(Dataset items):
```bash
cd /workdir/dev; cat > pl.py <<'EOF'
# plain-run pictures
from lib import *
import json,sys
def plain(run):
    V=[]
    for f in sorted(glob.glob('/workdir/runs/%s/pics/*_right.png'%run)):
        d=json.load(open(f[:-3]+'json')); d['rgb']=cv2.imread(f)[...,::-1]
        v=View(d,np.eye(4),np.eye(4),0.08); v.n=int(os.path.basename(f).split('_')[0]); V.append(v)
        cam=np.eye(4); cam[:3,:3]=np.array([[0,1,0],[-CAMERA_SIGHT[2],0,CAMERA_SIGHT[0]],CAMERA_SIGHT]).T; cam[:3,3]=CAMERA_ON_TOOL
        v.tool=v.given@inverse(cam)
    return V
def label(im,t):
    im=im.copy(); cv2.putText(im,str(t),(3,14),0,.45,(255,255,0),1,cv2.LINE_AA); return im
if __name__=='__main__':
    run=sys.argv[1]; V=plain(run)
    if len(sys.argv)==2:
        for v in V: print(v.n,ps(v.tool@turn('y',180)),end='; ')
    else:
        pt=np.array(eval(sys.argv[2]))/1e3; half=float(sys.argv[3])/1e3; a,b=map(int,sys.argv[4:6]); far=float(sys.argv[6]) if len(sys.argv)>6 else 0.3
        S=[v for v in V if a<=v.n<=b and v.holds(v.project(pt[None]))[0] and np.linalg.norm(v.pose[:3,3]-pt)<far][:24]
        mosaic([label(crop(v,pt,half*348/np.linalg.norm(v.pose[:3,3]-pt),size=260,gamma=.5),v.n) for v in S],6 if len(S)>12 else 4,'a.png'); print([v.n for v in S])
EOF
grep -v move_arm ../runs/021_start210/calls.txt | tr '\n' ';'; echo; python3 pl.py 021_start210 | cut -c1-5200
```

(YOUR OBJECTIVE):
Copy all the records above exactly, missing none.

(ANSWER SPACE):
```bash
cd /workdir/dev; cat > pl.py <<'EOF'
# plain-run pictures
from lib import *
import json,sys
def plain(run):
    V=[]
    for f in sorted(glob.glob('/workdir/runs/%s/pics/*_right.png'%run)):
        d=json.load(open(f[:-3]+'json')); d['rgb']=cv2.imread(f)[...,::-1]
        v=View(d,np.eye(4),np.eye(4),0.08); v.n=int(os.path.basename(f).split('_')[0]); V.append(v)
        cam=np.eye(4); cam[:3,:3]=np.array([[0,1,0],[-CAMERA_SIGHT[2],0,CAMERA_SIGHT[0]],CAMERA_SIGHT]).T; cam[:3,3]=CAMERA_ON_TOOL
        v.tool=v.given@inverse(cam)
    return V
def label(im,t):
    im=im.copy(); cv2.putText(im,str(t),(3,14),0,.45,(255,255,0),1,cv2.LINE_AA); return im
if __name__=='__main__':
    run=sys.argv[1]; V=plain(run)
    if len(sys.argv)==2:
        for v in V: print(v.n,ps(v.tool@turn('y',180)),end='; ')
    else:
        pt=np.array(eval(sys.argv[2]))/1e3; half=float(sys.argv[3])/1e3; a,b=map(int,sys.argv[4:6]); far=float(sys.argv[6]) if len(sys.argv)>6 else 0.3
        S=[v for v in V if a<=v.n<=b and v.holds(v.project(pt[None]))[0] and np.linalg.norm(v.pose[:3,3]-pt)<far][:24]
        mosaic([label(crop(v,pt,half*348/np.linalg.norm(v.pose[:3,3]-pt),size=260,gamma=.5),v.n) for v in S],6 if len(S)>12 else 4,'a.png'); print([v.n for v in S])
EOF
grep -v move_arm ../runs/021_start210/calls.txt | tr '\n' ';'; echo; python3 pl.py 021_start210 | cut -c1-5200
```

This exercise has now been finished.